Richard Eldredge, digital editor at VOX Teen Communications and founder and editor of the digital magazine “Eldredge ATL,” said while bad decision-making is hardly new, personal technology has made it easier to earn a “scarlet letter.”
“If we get incensed about something, responding to it is as easy as launching an app on our phones,” Eldredge said. “I’ve seen well-respected adult professionals in this city … post idiotic things that damage their brand and credibility.”
Once Out, It’s Out
Williams, at Wake Forest University, said while social media democratizes communication and allows everyday people and marginalized groups to amplify their voices — think #blacklivesmatter or the #beyhive — it has also become a space where bigotry can be amplified.
“Everyday individuals’ bigoted feelings are exposed through social media and we see them face consequences, especially when Black Twitter’s vast powerful network activates,” she said.
Powell, the Digitocracy editor who is also a Knight Journalism Fellow at Stanford University, trains and advises media professionals and brands on how to avoid online pitfalls.
In other words, prevent them from becoming Lindgrens.
“People don’t think about all the myriad ways information gets out,” Powell said. “Once it’s out, it’s out.”
And quick.
Demanding Answers
While Lindgren most likely was posting to engage with her Facebook friends, someone took a screen shot of her rant before she could delete it.

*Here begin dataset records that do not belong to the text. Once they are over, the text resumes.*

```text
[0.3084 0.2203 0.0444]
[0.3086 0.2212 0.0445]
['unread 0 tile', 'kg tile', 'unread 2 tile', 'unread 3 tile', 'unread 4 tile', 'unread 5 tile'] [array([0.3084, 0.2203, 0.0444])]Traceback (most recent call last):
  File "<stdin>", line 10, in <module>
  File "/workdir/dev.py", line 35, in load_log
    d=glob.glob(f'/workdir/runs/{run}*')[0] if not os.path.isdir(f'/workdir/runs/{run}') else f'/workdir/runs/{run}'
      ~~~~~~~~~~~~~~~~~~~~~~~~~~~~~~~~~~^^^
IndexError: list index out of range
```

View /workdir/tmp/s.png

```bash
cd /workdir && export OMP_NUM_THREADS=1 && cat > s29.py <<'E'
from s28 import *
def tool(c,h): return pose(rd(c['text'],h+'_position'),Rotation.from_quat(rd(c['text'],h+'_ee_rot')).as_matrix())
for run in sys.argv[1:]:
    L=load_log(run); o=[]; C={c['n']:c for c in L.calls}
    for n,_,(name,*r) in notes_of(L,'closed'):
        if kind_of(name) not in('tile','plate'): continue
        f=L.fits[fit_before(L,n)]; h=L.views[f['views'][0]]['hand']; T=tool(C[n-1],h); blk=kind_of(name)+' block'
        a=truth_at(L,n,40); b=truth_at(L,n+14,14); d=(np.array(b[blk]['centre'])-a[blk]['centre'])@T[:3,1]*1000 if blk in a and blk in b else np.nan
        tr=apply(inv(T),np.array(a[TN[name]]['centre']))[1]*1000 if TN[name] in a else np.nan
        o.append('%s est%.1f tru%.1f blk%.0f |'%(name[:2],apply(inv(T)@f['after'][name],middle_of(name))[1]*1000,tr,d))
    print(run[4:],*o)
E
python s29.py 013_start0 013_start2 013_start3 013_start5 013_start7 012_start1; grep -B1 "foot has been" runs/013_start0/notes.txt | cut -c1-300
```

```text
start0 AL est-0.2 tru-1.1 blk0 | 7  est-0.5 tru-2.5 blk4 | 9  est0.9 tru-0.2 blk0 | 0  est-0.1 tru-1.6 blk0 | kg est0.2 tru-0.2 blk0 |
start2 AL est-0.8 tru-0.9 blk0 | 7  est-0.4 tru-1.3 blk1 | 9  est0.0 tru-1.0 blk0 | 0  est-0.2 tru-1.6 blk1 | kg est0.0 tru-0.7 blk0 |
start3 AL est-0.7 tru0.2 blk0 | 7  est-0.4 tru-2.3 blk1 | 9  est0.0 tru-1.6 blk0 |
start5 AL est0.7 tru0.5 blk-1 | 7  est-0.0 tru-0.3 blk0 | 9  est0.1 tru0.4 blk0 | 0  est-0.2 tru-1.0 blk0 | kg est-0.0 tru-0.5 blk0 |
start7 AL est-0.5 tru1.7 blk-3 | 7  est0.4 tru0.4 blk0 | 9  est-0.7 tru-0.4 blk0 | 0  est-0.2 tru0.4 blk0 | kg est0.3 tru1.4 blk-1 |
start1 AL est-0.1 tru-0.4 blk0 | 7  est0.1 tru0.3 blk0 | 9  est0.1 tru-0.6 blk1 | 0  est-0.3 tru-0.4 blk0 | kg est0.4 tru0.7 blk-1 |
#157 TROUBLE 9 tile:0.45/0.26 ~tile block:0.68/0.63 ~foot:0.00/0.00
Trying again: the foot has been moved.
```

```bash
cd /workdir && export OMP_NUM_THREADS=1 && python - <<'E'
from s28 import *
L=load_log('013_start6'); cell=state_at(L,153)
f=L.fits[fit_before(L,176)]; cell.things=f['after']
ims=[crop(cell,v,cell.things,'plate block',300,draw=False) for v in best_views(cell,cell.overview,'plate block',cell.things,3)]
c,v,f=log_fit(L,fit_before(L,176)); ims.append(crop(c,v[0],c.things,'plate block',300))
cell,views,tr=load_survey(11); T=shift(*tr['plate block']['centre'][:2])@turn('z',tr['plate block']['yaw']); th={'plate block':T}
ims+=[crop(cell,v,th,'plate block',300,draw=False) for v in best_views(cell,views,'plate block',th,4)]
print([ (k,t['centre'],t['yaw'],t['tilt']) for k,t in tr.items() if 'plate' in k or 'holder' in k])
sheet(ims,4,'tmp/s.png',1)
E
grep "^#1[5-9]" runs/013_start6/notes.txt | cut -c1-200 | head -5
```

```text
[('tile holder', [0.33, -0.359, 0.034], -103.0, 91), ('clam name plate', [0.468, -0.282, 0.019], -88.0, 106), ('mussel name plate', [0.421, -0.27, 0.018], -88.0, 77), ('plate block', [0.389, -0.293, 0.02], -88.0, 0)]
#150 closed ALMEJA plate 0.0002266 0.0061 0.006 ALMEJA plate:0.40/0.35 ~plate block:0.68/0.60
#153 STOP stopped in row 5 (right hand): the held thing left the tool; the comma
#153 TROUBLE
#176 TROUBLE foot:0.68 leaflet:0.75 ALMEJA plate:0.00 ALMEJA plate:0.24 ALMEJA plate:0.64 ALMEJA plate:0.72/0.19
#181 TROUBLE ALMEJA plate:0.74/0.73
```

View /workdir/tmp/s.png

Within hours, it was global.
“It took only five minutes for both an African-American Facebook friend to post, ‘She’s blown a gasket here, folks,’ and another to discern where she worked, presumably because the information was posted on her profile,” Eldredge said. “The lack of punctuation and the run-on sentence in the original post could indicate that it was tapped out quickly without a lot of thought via a mobile phone app. We’ve made it scary easy to post without thinking.”
Millions of people saw it, thousands of people forwarded it, and hundreds of people commented on all of those forwards. People even began flooding Bank of America’s social media accounts and phone lines, demanding answers (and Lindgren’s head).
Nobody Immune
“Think before you post,” Powell said. “Ask yourself, is this really something I want to put out there? Is this really reflective of me as a person, and how I want people to view me? Ask, how might others perceive this? How might this impact my job prospects?”
At Vox, Eldredge has developed a series of workshops to train teens in social media etiquette with an eye on college. One exercise encourages students to play the role of a college admissions officer and critique the social media page of a classmate, looking for questionable content.
“We’ve never held a digital imprint workshop at VOX when teens haven’t gone in and deleted certain photos or posts after a peer points out something inappropriate,” he said.
The workshops have been expanded to schools and after-school programs.
“It’s really a lesson for every single one of us,” Eldredge said. “Nobody is immune from letting their emotions temporarily take over and putting something out there that can be captured for all eternity via a screen grab. The trick is not posting it in the first place.”